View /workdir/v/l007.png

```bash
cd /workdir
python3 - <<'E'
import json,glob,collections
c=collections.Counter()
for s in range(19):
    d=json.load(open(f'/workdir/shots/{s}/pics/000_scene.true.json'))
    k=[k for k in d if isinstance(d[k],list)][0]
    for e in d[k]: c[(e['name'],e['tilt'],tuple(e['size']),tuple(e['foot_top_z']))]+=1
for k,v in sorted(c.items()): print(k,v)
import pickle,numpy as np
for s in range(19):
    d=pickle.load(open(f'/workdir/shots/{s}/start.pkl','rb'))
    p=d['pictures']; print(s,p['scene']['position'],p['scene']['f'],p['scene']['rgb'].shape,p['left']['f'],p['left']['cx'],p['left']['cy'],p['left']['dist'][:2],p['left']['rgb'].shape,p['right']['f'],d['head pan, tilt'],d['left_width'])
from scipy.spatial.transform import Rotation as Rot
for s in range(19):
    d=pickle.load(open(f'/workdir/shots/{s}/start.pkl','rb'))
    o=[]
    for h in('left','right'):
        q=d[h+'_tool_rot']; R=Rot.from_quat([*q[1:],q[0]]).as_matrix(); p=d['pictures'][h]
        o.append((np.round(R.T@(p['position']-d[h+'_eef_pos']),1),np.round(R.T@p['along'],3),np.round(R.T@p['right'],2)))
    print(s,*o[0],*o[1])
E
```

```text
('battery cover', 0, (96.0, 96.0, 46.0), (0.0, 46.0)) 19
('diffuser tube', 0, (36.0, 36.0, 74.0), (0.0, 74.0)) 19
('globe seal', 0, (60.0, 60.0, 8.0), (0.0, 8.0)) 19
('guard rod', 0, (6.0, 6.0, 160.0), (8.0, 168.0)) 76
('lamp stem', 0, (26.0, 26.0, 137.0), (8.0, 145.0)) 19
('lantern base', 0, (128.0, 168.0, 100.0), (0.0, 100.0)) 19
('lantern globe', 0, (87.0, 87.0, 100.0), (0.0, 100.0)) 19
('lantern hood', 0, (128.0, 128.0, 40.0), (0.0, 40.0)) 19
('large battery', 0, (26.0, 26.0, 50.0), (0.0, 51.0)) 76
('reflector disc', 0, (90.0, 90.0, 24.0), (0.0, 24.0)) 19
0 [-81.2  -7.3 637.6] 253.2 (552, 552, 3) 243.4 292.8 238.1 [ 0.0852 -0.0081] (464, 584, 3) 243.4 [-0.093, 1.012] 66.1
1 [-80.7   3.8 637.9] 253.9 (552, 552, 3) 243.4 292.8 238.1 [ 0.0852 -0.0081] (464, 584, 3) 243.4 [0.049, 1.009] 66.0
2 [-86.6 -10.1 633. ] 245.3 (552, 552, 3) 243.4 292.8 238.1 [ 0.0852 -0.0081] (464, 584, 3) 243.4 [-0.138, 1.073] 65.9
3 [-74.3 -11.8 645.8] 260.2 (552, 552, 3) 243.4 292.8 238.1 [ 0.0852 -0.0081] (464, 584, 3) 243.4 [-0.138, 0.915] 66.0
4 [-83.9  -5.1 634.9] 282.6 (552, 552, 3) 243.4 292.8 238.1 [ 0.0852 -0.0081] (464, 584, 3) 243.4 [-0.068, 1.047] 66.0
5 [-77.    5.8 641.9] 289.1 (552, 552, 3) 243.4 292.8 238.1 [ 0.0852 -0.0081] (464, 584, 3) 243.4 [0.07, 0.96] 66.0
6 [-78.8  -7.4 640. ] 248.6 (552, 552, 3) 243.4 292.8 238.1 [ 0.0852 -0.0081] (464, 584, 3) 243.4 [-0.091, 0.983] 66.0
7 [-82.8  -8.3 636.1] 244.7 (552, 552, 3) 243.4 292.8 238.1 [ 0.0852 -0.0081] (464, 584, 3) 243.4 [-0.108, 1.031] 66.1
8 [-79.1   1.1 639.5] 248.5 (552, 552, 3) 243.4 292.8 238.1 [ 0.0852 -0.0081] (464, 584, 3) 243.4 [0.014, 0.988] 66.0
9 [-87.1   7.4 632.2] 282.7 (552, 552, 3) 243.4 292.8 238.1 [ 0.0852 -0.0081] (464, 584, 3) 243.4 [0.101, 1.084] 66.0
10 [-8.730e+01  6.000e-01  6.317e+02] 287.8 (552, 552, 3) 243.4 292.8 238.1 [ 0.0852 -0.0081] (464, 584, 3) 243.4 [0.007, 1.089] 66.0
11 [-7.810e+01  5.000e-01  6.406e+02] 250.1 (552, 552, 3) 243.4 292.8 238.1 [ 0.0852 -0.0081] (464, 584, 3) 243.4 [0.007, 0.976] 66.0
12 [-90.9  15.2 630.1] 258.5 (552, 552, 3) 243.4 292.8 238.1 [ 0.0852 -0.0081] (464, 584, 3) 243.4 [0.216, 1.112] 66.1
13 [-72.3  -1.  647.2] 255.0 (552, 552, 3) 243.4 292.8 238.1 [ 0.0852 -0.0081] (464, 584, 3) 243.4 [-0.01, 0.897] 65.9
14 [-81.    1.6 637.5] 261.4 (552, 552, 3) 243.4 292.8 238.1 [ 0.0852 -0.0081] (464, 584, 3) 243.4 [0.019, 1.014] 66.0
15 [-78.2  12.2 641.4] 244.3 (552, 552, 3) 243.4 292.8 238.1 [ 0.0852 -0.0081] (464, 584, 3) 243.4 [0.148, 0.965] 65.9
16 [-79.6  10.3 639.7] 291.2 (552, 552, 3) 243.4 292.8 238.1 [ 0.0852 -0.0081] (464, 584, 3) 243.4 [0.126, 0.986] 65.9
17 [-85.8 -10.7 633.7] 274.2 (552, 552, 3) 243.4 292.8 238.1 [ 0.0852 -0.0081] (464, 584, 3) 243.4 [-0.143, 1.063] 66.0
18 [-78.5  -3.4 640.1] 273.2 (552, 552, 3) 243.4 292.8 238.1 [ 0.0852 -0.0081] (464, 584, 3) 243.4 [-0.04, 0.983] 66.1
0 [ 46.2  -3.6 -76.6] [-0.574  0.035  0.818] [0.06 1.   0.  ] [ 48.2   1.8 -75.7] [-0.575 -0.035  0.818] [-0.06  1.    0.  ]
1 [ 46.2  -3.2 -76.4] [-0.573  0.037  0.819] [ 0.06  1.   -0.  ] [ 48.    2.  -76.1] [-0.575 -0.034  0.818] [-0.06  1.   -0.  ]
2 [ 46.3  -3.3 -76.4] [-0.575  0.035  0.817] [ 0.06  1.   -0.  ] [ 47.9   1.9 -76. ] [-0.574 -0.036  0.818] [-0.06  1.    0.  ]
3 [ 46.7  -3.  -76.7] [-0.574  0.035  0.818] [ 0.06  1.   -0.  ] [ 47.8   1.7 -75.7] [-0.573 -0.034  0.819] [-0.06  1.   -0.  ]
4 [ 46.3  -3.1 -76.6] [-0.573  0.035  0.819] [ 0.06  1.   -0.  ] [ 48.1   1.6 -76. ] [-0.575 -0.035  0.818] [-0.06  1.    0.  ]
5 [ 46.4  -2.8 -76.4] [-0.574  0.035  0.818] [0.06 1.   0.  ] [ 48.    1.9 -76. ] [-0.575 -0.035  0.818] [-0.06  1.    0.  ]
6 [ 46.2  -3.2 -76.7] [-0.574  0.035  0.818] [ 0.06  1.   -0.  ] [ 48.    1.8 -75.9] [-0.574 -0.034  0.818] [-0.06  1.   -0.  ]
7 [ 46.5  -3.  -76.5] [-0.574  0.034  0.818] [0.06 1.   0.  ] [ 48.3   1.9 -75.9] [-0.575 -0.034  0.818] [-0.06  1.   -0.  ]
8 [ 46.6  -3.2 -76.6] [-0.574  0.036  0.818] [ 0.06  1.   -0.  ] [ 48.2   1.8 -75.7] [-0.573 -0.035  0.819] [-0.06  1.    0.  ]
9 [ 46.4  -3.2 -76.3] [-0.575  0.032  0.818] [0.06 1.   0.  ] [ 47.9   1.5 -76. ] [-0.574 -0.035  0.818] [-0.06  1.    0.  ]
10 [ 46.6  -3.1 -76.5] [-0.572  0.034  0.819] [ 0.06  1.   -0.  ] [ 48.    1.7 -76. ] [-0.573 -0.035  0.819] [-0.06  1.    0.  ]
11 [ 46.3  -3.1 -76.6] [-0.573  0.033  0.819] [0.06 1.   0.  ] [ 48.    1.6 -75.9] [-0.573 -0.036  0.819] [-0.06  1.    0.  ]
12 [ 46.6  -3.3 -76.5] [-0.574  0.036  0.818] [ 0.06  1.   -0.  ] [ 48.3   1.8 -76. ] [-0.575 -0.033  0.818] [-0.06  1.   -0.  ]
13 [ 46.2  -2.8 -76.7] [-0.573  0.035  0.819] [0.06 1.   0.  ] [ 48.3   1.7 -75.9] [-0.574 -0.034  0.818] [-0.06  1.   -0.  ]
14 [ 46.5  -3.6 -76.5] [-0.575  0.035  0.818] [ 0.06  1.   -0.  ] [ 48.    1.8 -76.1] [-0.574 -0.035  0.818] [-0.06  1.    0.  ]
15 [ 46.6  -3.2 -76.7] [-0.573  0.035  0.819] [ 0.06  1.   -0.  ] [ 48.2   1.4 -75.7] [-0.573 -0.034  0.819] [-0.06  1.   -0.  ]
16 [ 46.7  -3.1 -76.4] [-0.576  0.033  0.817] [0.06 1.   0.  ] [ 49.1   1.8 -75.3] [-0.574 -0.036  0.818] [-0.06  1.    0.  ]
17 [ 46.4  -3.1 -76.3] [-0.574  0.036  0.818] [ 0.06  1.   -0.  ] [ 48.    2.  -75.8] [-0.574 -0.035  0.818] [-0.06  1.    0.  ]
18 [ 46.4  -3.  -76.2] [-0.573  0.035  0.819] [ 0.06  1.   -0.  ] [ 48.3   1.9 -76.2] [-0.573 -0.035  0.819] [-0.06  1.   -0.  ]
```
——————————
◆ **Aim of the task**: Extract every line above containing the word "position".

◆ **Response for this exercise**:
    p=d['pictures']; print(s,p['scene']['position'],p['scene']['f'],p['scene']['rgb'].shape,p['left']['f'],p['left']['cx'],p['left']['cy'],p['left']['dist'][:2],p['left']['rgb'].shape,p['right']['f'],d['head pan, tilt'],d['left_width'])
        o.append((np.round(R.T@(p['position']-d[h+'_eef_pos']),1),np.round(R.T@p['along'],3),np.round(R.T@p['right'],2)))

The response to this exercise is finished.